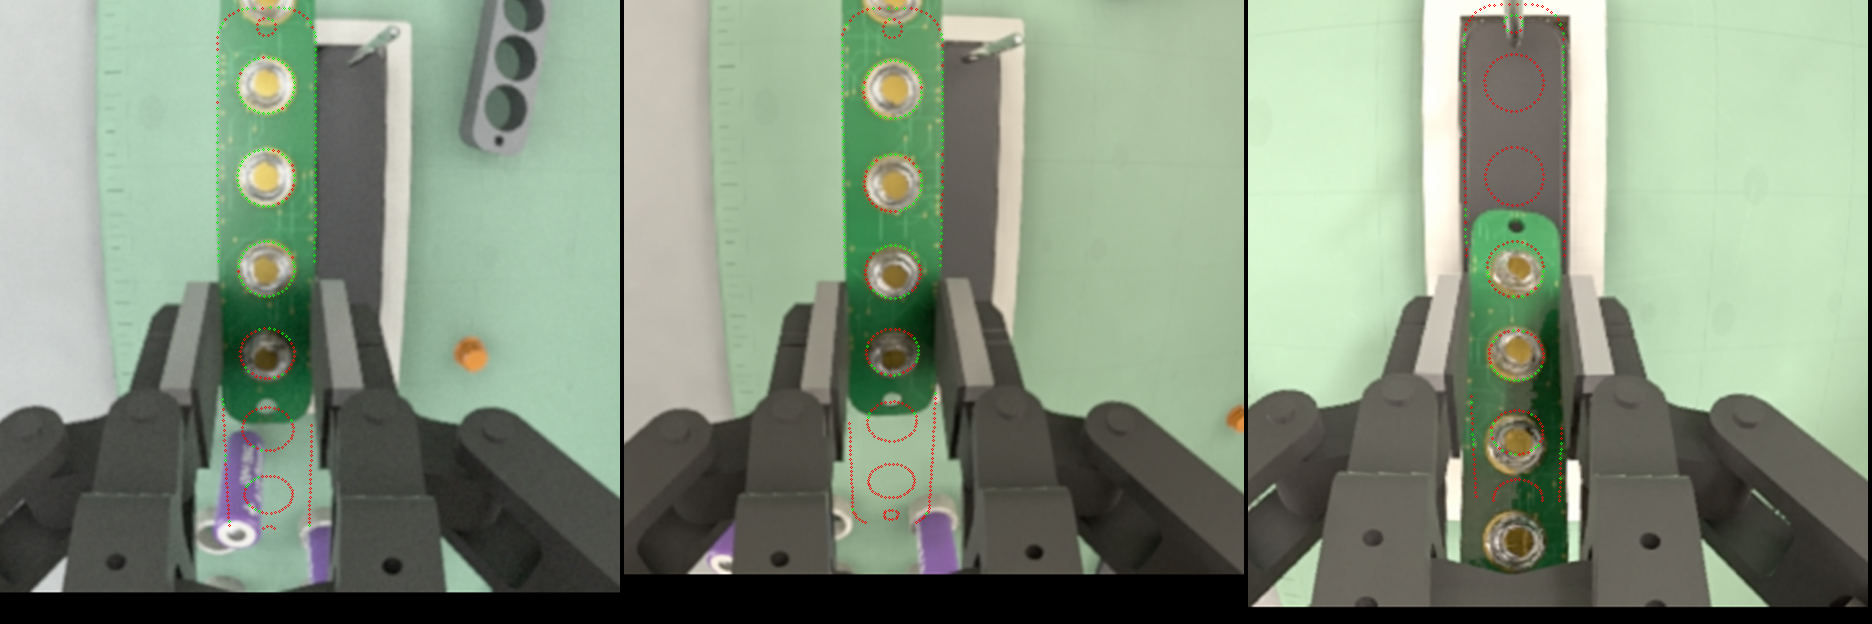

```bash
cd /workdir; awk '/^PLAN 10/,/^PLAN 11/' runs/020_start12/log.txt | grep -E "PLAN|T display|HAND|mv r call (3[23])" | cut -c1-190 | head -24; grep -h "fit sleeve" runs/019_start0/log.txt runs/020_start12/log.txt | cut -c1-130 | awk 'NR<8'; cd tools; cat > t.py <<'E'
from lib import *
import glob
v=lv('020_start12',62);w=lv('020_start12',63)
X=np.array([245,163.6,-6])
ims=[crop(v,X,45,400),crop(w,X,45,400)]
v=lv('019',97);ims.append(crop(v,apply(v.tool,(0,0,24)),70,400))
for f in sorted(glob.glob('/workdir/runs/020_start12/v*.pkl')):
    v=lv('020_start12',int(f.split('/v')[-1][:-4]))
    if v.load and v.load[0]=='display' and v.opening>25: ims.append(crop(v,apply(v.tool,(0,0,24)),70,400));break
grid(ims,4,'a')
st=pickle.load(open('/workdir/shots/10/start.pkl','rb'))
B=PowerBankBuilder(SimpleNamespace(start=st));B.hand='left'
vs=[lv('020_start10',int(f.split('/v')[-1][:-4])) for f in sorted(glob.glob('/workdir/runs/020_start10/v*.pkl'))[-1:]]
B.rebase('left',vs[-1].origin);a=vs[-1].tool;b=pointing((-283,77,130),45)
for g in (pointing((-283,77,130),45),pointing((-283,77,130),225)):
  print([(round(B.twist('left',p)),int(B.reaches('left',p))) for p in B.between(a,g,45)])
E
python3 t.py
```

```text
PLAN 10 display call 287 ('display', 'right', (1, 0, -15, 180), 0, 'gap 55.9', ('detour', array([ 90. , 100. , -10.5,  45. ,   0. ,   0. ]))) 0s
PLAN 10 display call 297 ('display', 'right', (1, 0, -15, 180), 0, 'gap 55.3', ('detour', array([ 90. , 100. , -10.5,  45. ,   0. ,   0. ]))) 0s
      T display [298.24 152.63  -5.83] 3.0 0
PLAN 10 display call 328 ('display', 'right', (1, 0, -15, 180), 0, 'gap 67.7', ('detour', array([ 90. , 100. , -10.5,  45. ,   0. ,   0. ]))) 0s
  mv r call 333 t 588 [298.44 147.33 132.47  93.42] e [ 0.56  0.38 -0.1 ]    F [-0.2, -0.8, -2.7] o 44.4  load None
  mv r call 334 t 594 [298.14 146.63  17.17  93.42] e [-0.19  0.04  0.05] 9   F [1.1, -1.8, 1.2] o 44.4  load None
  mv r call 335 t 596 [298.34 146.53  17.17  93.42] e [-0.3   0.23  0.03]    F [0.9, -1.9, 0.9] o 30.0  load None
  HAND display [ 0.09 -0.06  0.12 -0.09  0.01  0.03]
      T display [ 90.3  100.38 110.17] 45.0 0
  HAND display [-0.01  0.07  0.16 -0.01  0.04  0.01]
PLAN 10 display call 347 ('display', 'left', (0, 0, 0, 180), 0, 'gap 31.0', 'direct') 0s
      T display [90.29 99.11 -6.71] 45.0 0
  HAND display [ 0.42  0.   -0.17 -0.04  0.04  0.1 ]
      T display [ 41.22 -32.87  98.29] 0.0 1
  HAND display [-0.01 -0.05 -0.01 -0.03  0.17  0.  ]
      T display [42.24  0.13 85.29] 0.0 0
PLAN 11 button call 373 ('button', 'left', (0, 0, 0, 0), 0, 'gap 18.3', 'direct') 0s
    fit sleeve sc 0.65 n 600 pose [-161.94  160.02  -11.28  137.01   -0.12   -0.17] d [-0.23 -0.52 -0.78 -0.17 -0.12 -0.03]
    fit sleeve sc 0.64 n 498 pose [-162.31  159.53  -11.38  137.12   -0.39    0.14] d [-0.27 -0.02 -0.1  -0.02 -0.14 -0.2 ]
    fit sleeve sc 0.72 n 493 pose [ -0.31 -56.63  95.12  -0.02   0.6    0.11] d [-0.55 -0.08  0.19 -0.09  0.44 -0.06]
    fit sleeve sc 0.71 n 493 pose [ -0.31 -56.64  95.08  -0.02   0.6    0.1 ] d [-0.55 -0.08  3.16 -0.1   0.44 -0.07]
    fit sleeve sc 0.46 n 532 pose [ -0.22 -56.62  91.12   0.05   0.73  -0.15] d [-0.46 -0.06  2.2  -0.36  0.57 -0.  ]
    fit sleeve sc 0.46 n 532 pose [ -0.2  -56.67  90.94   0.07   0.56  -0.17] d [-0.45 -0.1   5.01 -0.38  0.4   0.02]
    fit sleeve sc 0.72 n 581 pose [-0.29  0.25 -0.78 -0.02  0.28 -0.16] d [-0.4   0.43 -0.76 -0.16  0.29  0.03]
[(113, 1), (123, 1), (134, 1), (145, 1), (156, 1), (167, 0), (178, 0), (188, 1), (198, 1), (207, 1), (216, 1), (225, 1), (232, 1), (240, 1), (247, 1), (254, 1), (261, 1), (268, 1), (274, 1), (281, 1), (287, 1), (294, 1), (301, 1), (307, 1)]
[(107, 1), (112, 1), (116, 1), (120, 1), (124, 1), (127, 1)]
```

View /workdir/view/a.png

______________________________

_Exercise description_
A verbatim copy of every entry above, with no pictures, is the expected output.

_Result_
```bash
cd /workdir; awk '/^PLAN 10/,/^PLAN 11/' runs/020_start12/log.txt | grep -E "PLAN|T display|HAND|mv r call (3[23])" | cut -c1-190 | head -24; grep -h "fit sleeve" runs/019_start0/log.txt runs/020_start12/log.txt | cut -c1-130 | awk 'NR<8'; cd tools; cat > t.py <<'E'
from lib import *
import glob
v=lv('020_start12',62);w=lv('020_start12',63)
X=np.array([245,163.6,-6])
ims=[crop(v,X,45,400),crop(w,X,45,400)]
v=lv('019',97);ims.append(crop(v,apply(v.tool,(0,0,24)),70,400))
for f in sorted(glob.glob('/workdir/runs/020_start12/v*.pkl')):
    v=lv('020_start12',int(f.split('/v')[-1][:-4]))
    if v.load and v.load[0]=='display' and v.opening>25: ims.append(crop(v,apply(v.tool,(0,0,24)),70,400));break
grid(ims,4,'a')
st=pickle.load(open('/workdir/shots/10/start.pkl','rb'))
B=PowerBankBuilder(SimpleNamespace(start=st));B.hand='left'
vs=[lv('020_start10',int(f.split('/v')[-1][:-4])) for f in sorted(glob.glob('/workdir/runs/020_start10/v*.pkl'))[-1:]]
B.rebase('left',vs[-1].origin);a=vs[-1].tool;b=pointing((-283,77,130),45)
for g in (pointing((-283,77,130),45),pointing((-283,77,130),225)):
  print([(round(B.twist('left',p)),int(B.reaches('left',p))) for p in B.between(a,g,45)])
E
python3 t.py
```

```text
PLAN 10 display call 287 ('display', 'right', (1, 0, -15, 180), 0, 'gap 55.9', ('detour', array([ 90. , 100. , -10.5,  45. ,   0. ,   0. ]))) 0s
PLAN 10 display call 297 ('display', 'right', (1, 0, -15, 180), 0, 'gap 55.3', ('detour', array([ 90. , 100. , -10.5,  45. ,   0. ,   0. ]))) 0s
      T display [298.24 152.63  -5.83] 3.0 0
PLAN 10 display call 328 ('display', 'right', (1, 0, -15, 180), 0, 'gap 67.7', ('detour', array([ 90. , 100. , -10.5,  45. ,   0. ,   0. ]))) 0s
  mv r call 333 t 588 [298.44 147.33 132.47  93.42] e [ 0.56  0.38 -0.1 ]    F [-0.2, -0.8, -2.7] o 44.4  load None
  mv r call 334 t 594 [298.14 146.63  17.17  93.42] e [-0.19  0.04  0.05] 9   F [1.1, -1.8, 1.2] o 44.4  load None
  mv r call 335 t 596 [298.34 146.53  17.17  93.42] e [-0.3   0.23  0.03]    F [0.9, -1.9, 0.9] o 30.0  load None
  HAND display [ 0.09 -0.06  0.12 -0.09  0.01  0.03]
      T display [ 90.3  100.38 110.17] 45.0 0
  HAND display [-0.01  0.07  0.16 -0.01  0.04  0.01]
PLAN 10 display call 347 ('display', 'left', (0, 0, 0, 180), 0, 'gap 31.0', 'direct') 0s
      T display [90.29 99.11 -6.71] 45.0 0
  HAND display [ 0.42  0.   -0.17 -0.04  0.04  0.1 ]
      T display [ 41.22 -32.87  98.29] 0.0 1
  HAND display [-0.01 -0.05 -0.01 -0.03  0.17  0.  ]
      T display [42.24  0.13 85.29] 0.0 0
PLAN 11 button call 373 ('button', 'left', (0, 0, 0, 0), 0, 'gap 18.3', 'direct') 0s
    fit sleeve sc 0.65 n 600 pose [-161.94  160.02  -11.28  137.01   -0.12   -0.17] d [-0.23 -0.52 -0.78 -0.17 -0.12 -0.03]
    fit sleeve sc 0.64 n 498 pose [-162.31  159.53  -11.38  137.12   -0.39    0.14] d [-0.27 -0.02 -0.1  -0.02 -0.14 -0.2 ]
    fit sleeve sc 0.72 n 493 pose [ -0.31 -56.63  95.12  -0.02   0.6    0.11] d [-0.55 -0.08  0.19 -0.09  0.44 -0.06]
    fit sleeve sc 0.71 n 493 pose [ -0.31 -56.64  95.08  -0.02   0.6    0.1 ] d [-0.55 -0.08  3.16 -0.1   0.44 -0.07]
    fit sleeve sc 0.46 n 532 pose [ -0.22 -56.62  91.12   0.05   0.73  -0.15] d [-0.46 -0.06  2.2  -0.36  0.57 -0.  ]
    fit sleeve sc 0.46 n 532 pose [ -0.2  -56.67  90.94   0.07   0.56  -0.17] d [-0.45 -0.1   5.01 -0.38  0.4   0.02]
    fit sleeve sc 0.72 n 581 pose [-0.29  0.25 -0.78 -0.02  0.28 -0.16] d [-0.4   0.43 -0.76 -0.16  0.29  0.03]
[(113, 1), (123, 1), (134, 1), (145, 1), (156, 1), (167, 0), (178, 0), (188, 1), (198, 1), (207, 1), (216, 1), (225, 1), (232, 1), (240, 1), (247, 1), (254, 1), (261, 1), (268, 1), (274, 1), (281, 1), (287, 1), (294, 1), (301, 1), (307, 1)]
[(107, 1), (112, 1), (116, 1), (120, 1), (124, 1), (127, 1)]
```

View /workdir/view/a.png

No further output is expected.